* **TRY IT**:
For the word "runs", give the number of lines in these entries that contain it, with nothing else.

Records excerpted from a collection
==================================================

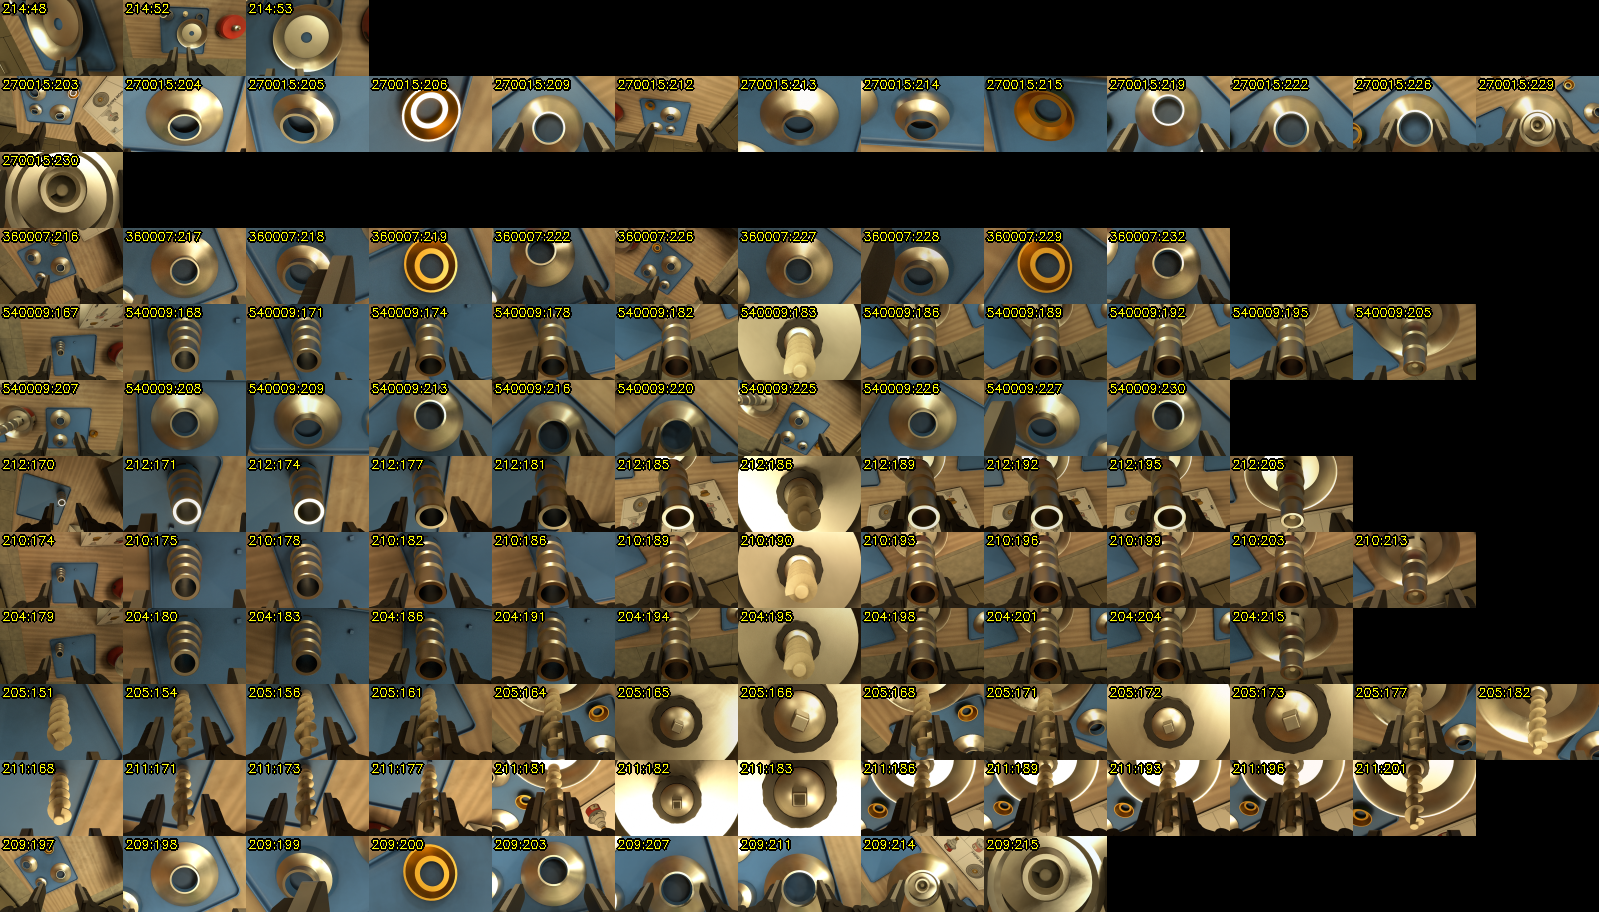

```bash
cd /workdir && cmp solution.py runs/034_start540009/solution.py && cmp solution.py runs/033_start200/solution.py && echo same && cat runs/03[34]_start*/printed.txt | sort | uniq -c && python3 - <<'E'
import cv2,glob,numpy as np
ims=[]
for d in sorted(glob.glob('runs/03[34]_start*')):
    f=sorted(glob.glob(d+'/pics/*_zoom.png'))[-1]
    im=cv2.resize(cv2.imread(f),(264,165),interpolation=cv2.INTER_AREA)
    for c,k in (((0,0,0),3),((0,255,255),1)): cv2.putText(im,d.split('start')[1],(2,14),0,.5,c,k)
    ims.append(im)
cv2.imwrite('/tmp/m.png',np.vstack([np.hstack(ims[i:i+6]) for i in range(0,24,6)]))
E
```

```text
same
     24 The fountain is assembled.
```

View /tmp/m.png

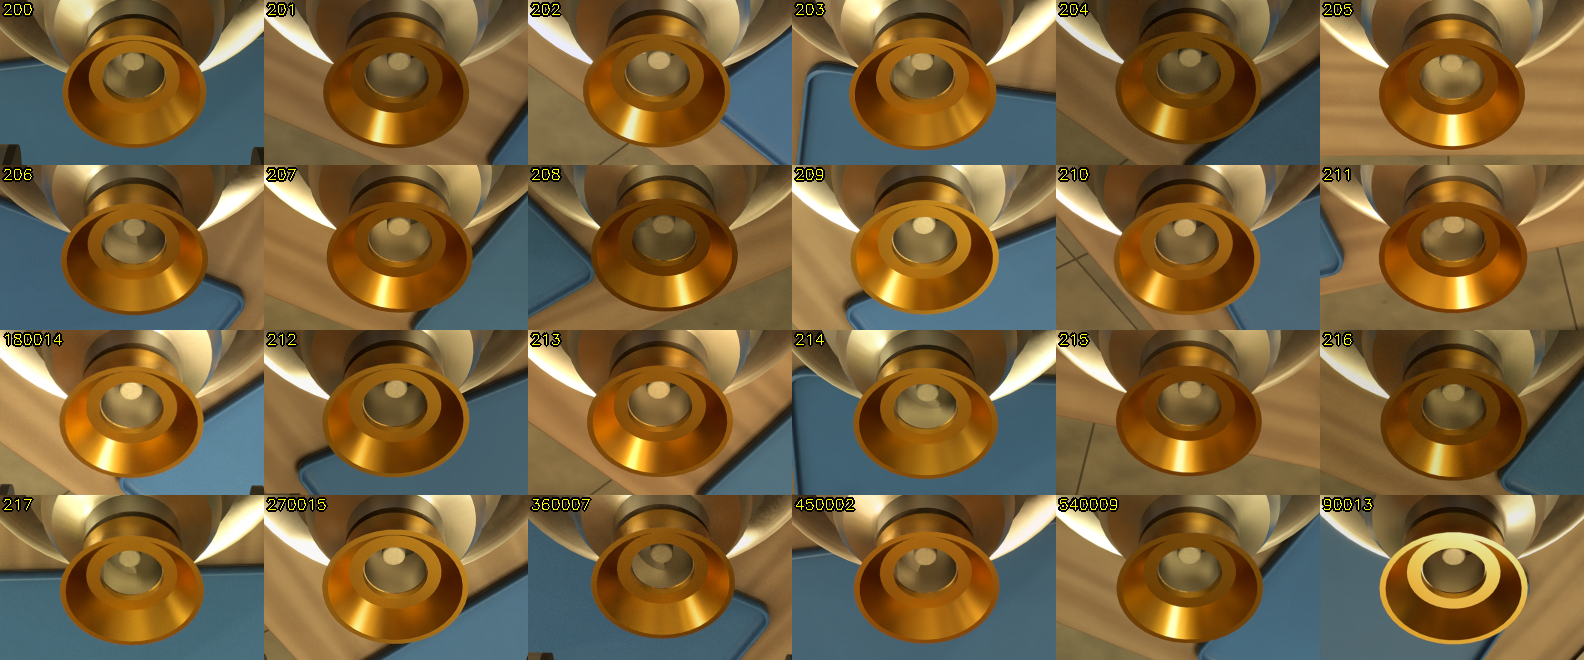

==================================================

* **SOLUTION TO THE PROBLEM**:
2